My cousin had the 1541, and 2 years later I also bought one, damn, was that expensive, 400â,¬ back then, so if you would recalculate to nowadays price, wow. Well, later I also bought a printer, as I was working a lot on creating magazines with Newsroom, and my cousin had the MPS-803, a 3 needle printer, which was so slow, it took minutes to print out a whole page. So I bought the Star NL-10, 9 needles, which cost me around 450â,¬, plus you had to buy an interface module to fit it on the C64 port for around 100â,¬.

Talking about floppy disks, later I bought a 1541-III from Jan Derogee. You can plug it into the floppy port of the C64, feed it with SD cards and it behaves like a normal floppy drive attached to the C64, and with the nice little LCD screen on the front, you could easily see the games you were loading.

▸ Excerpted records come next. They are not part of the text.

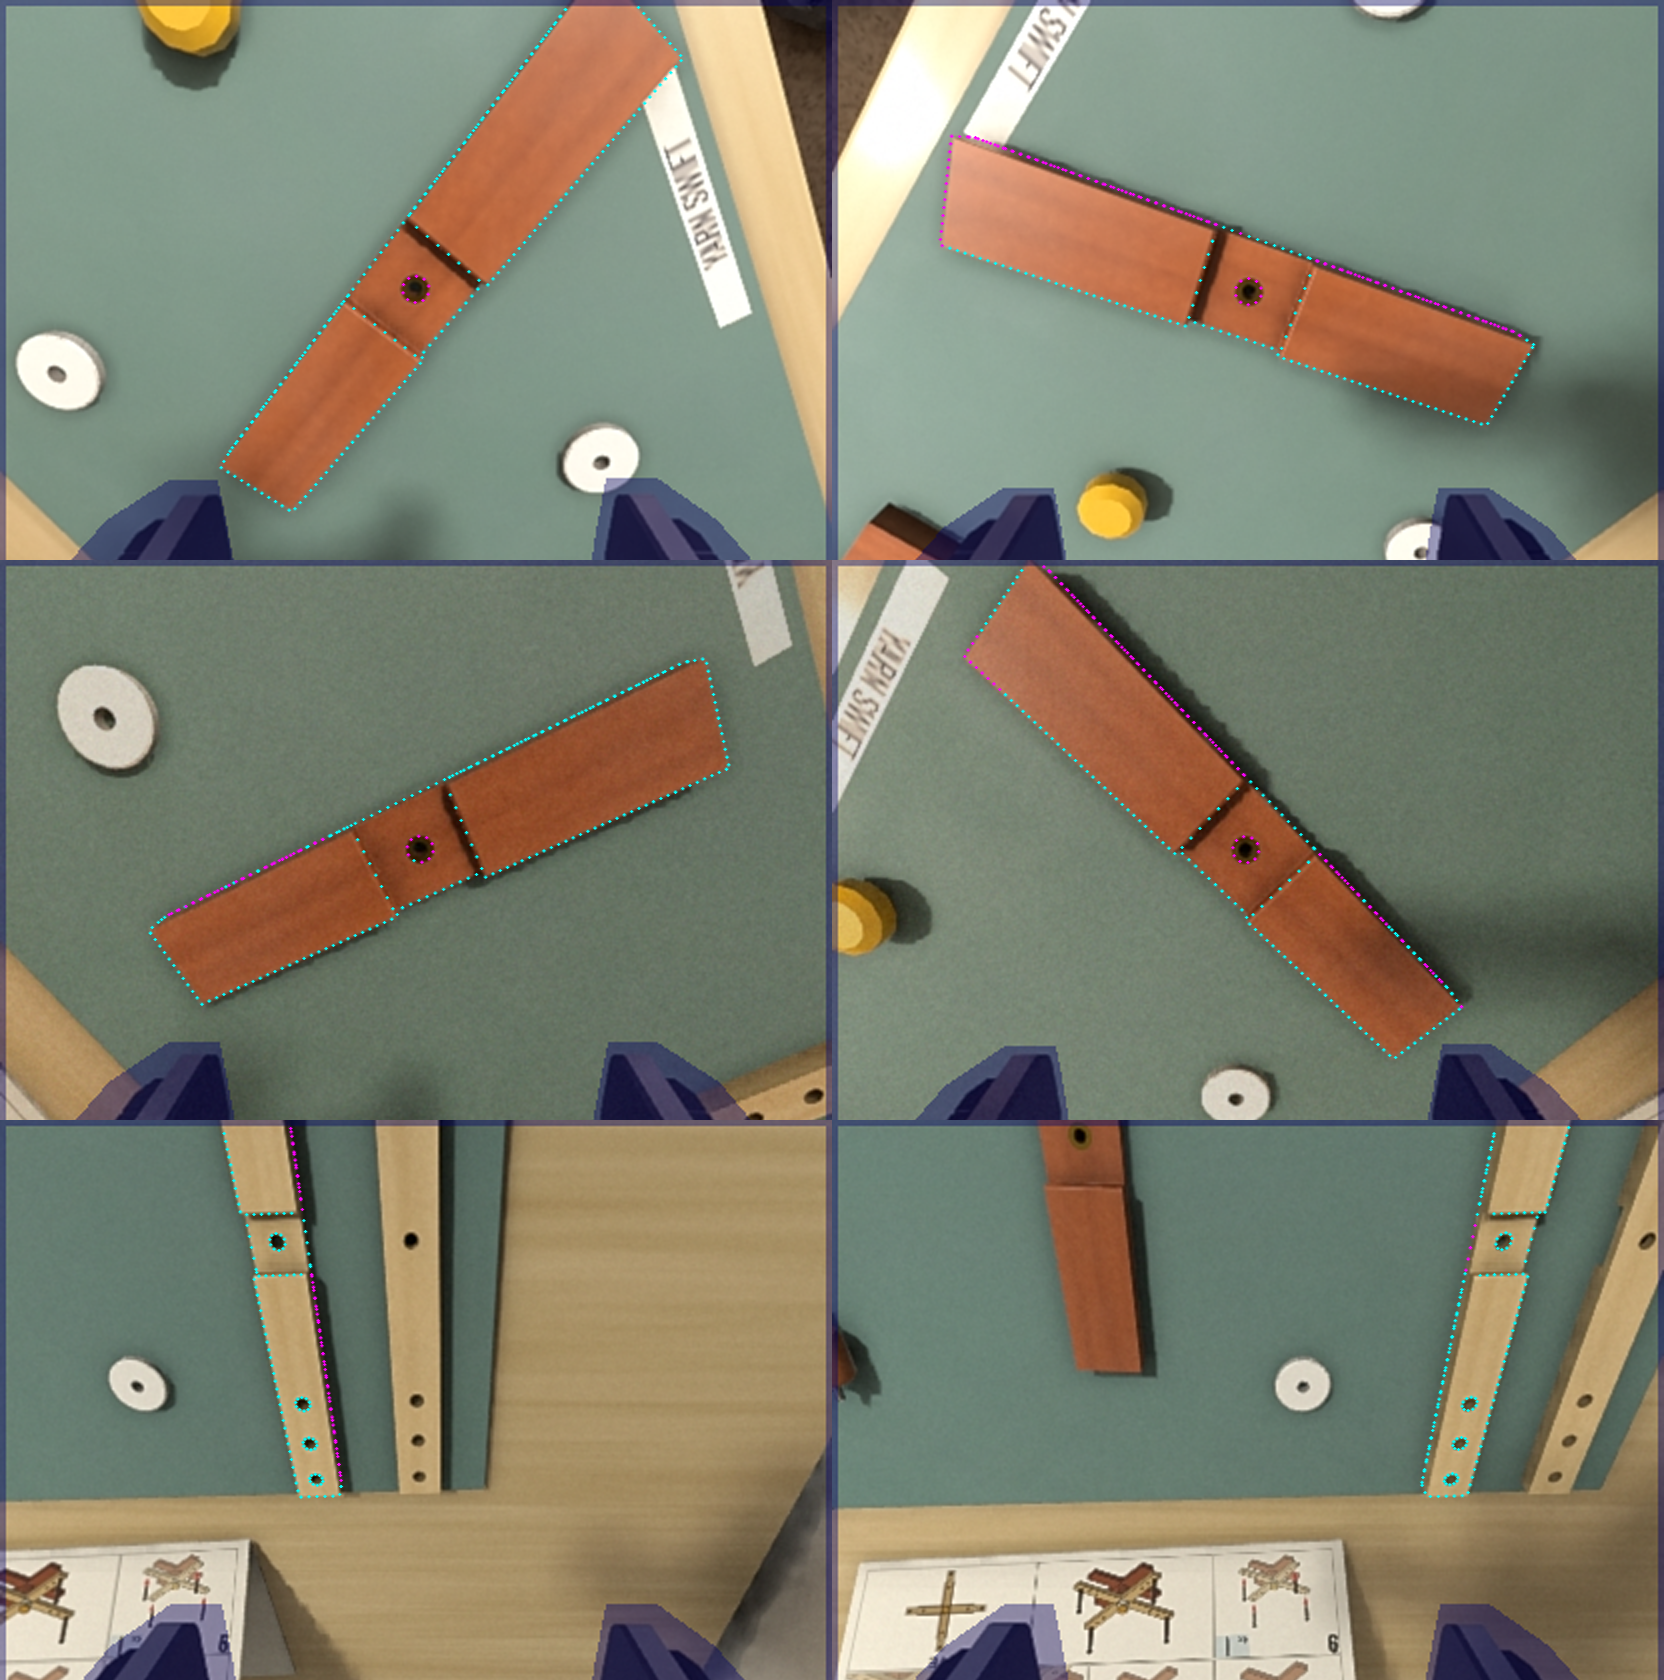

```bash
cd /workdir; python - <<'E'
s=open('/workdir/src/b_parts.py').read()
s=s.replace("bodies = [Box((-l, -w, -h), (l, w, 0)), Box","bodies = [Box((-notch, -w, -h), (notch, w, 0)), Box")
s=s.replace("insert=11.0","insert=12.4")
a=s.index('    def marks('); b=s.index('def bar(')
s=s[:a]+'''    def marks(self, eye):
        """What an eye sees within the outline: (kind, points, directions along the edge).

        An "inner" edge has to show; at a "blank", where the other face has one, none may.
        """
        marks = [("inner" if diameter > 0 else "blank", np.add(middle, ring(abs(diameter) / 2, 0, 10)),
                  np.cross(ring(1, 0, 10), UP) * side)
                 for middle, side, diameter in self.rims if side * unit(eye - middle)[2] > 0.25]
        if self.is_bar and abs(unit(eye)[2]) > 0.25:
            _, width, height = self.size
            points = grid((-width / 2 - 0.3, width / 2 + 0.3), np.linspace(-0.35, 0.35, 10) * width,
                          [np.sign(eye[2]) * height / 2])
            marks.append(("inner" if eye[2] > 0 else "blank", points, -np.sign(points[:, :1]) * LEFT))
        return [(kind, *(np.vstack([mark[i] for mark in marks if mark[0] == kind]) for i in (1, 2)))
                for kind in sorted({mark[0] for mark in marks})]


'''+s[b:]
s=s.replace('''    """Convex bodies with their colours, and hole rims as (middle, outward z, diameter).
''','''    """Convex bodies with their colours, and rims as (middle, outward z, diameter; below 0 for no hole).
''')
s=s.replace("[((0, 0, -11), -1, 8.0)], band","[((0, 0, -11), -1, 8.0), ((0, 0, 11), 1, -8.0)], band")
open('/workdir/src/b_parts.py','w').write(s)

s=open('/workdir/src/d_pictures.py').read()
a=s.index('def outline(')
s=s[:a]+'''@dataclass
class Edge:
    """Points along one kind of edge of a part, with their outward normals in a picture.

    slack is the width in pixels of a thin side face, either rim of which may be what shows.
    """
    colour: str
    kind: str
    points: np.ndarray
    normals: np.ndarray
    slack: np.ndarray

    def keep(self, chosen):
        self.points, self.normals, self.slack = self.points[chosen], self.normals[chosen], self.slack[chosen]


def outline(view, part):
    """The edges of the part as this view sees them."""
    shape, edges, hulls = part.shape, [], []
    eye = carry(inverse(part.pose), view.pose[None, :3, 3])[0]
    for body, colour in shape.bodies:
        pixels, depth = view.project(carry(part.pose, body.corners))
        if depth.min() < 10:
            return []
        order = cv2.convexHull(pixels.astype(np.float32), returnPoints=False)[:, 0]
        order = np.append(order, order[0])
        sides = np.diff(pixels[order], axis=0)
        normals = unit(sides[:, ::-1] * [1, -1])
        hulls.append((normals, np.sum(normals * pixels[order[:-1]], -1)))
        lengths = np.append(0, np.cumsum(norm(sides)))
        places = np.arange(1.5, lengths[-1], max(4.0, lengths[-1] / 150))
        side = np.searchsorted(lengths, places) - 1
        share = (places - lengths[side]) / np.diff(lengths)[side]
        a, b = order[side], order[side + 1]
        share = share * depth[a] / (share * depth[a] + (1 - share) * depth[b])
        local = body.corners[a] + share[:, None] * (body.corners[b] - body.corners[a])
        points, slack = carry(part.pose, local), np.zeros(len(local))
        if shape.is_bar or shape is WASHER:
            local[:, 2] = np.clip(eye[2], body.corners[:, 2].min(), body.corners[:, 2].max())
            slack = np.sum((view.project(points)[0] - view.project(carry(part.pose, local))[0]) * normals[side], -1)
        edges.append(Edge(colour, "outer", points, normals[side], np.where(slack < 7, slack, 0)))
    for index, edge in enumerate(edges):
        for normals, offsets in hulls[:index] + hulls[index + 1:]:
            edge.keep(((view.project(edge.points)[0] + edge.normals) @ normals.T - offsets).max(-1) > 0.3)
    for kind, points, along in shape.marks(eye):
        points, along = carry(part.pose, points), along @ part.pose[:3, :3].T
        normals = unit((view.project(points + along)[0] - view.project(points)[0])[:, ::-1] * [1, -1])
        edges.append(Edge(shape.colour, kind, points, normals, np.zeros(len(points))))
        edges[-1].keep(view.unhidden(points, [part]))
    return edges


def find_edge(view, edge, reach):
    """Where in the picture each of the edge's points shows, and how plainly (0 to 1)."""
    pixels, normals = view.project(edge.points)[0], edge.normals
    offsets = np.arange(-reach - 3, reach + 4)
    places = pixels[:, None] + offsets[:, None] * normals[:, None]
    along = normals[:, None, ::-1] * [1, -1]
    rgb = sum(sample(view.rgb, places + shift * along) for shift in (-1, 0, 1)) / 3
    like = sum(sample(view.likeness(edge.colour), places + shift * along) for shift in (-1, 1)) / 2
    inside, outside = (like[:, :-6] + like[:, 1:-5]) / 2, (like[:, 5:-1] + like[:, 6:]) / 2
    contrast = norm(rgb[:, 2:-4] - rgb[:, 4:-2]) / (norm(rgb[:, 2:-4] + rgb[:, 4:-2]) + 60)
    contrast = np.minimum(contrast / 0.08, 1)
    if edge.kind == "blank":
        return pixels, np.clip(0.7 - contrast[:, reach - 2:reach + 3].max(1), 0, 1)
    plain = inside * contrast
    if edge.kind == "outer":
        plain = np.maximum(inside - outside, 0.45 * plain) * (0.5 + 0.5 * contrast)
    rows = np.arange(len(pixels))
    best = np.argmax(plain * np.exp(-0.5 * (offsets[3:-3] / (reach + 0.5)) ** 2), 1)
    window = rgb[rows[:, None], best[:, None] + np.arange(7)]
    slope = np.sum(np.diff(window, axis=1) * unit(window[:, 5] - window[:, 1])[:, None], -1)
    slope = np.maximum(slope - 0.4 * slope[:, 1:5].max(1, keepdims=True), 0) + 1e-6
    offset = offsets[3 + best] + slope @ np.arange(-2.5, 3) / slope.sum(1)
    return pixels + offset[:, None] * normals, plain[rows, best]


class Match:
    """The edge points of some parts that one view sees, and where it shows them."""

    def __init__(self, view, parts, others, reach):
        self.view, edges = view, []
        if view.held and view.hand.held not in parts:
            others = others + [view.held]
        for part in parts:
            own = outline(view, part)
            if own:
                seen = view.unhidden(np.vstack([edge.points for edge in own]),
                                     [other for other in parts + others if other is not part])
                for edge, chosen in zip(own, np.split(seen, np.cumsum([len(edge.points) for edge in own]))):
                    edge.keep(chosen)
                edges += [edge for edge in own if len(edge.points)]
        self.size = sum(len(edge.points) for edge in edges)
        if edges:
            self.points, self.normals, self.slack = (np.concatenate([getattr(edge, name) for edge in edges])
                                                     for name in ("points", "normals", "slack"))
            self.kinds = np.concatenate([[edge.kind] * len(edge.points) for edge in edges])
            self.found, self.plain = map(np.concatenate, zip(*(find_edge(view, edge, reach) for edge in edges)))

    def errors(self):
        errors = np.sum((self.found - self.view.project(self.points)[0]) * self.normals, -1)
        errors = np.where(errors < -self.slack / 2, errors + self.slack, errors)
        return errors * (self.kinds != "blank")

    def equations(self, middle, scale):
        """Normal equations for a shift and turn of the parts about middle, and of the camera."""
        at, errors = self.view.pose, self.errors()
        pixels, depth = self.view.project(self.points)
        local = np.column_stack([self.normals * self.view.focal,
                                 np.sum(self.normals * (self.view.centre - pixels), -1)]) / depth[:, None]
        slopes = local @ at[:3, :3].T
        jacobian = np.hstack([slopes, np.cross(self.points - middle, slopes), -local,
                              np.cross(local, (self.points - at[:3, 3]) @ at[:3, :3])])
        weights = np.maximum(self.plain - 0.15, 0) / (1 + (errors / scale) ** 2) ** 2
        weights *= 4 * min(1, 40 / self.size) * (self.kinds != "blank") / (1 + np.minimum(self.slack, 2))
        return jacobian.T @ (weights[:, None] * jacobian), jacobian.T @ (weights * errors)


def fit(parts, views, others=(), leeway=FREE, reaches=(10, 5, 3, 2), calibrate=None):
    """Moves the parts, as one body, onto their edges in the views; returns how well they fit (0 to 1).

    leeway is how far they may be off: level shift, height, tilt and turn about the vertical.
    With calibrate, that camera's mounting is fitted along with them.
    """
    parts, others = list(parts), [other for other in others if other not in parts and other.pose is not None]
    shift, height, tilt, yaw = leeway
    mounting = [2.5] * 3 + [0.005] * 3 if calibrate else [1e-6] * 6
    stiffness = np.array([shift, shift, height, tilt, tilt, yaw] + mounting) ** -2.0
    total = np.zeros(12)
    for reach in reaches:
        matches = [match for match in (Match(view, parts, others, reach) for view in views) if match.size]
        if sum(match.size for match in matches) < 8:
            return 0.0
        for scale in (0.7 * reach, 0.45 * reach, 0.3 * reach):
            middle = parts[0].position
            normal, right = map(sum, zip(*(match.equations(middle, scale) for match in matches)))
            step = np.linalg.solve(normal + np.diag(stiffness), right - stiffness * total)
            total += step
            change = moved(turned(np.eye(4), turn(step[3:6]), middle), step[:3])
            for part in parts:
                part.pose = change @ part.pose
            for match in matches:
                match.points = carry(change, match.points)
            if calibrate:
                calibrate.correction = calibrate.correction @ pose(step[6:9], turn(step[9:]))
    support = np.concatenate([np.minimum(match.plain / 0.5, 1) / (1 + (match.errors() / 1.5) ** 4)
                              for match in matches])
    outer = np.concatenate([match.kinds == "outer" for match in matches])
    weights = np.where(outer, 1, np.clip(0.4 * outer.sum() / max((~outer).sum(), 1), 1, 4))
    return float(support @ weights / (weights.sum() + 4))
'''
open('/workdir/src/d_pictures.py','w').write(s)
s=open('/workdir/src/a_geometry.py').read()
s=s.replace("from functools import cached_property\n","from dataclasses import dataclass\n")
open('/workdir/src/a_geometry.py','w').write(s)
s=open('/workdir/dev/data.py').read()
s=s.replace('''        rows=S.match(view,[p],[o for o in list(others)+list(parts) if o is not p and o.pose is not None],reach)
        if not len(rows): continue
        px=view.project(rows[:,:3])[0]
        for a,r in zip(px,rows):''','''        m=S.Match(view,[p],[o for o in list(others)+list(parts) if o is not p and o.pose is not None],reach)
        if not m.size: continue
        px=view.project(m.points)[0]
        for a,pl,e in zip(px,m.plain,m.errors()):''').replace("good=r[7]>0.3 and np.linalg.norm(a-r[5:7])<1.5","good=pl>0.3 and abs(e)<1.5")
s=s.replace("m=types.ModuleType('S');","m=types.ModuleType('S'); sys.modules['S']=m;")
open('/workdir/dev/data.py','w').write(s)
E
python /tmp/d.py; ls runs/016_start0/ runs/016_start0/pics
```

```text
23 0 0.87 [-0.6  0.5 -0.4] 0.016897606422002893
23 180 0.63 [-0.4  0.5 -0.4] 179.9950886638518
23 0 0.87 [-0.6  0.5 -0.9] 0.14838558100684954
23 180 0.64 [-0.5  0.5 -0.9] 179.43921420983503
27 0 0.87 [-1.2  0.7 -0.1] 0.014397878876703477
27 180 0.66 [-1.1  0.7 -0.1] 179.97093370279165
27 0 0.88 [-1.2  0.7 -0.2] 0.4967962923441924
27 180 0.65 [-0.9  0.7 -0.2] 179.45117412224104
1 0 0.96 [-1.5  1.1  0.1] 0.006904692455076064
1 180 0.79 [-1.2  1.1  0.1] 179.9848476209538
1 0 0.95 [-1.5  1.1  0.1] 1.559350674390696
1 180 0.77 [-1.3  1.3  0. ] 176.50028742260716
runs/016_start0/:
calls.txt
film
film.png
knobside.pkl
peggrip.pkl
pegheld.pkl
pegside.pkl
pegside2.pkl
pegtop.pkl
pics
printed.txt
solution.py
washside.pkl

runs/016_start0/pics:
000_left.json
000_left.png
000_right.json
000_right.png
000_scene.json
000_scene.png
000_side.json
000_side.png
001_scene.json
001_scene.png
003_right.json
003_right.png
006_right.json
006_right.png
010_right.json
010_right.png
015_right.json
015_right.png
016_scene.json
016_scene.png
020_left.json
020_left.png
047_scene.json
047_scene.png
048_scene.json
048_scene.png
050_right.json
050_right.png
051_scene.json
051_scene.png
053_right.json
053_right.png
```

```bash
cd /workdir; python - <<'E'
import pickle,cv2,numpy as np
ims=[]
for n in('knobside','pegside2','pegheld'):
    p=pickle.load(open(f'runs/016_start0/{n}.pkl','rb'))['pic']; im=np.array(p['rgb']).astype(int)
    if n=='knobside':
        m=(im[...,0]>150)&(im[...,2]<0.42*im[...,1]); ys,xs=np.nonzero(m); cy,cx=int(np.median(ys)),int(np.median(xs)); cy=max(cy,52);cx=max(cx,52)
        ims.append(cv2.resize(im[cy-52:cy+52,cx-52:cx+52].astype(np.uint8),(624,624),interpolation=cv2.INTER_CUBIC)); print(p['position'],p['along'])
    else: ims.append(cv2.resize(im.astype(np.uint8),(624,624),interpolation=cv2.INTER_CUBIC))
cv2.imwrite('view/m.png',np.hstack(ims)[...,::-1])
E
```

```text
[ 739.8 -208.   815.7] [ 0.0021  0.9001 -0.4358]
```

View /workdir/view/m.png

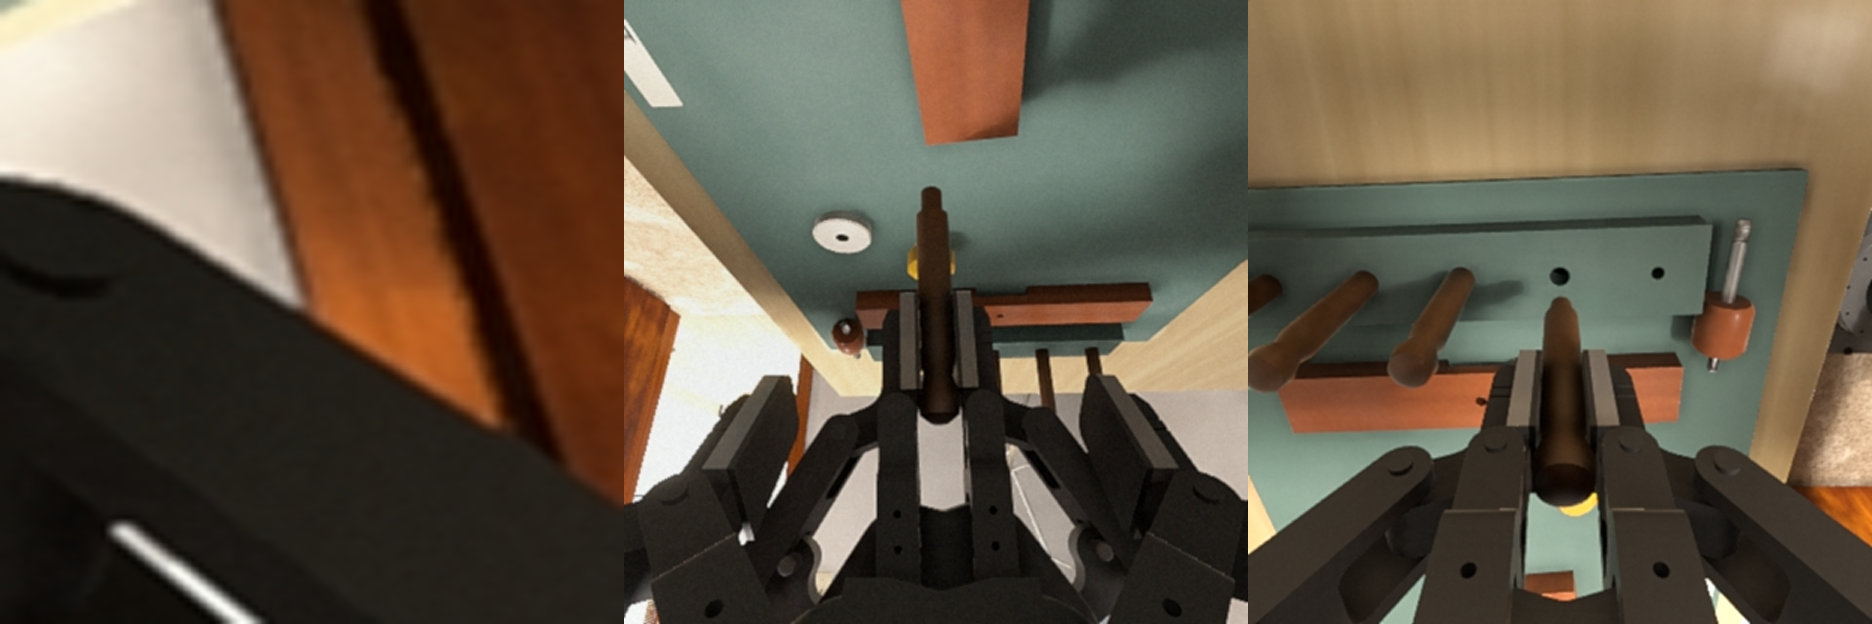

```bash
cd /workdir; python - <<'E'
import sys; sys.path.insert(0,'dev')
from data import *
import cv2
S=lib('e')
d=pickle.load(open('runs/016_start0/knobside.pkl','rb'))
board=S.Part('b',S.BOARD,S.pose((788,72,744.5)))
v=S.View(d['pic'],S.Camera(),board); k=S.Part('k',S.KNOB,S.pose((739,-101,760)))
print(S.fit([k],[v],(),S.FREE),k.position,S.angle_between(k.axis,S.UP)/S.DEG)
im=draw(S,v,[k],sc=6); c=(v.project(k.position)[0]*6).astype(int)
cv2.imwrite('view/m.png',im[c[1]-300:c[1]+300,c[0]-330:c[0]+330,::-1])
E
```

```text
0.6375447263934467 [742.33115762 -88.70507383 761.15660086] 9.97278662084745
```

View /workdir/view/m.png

Sadly, I sold that one too :(

http://home.kpn.nl/bderogee1980/projects/1541-III/1541-III.htm

TrekMD

I've seen devices like that for other retro computers.  Much more practical and less of a risk of the media failing.  Did the games load any faster with the one you had for the C64?

Going to the final frontier, gaming...


DeadVoivod

The 1541-III hardware is based on a Microchip PIC microcontroller. This microcontroller does not emulate a real 65XX processor and therefore it cannot execute machine code uploaded to the drive (a function that is not supported by the 1541-III). Therefore it cannot act exactly as the 1541, and fastloaders will not work.

Garou

Emulation is the future of all of these type of systems. I say enjoy the faster load times.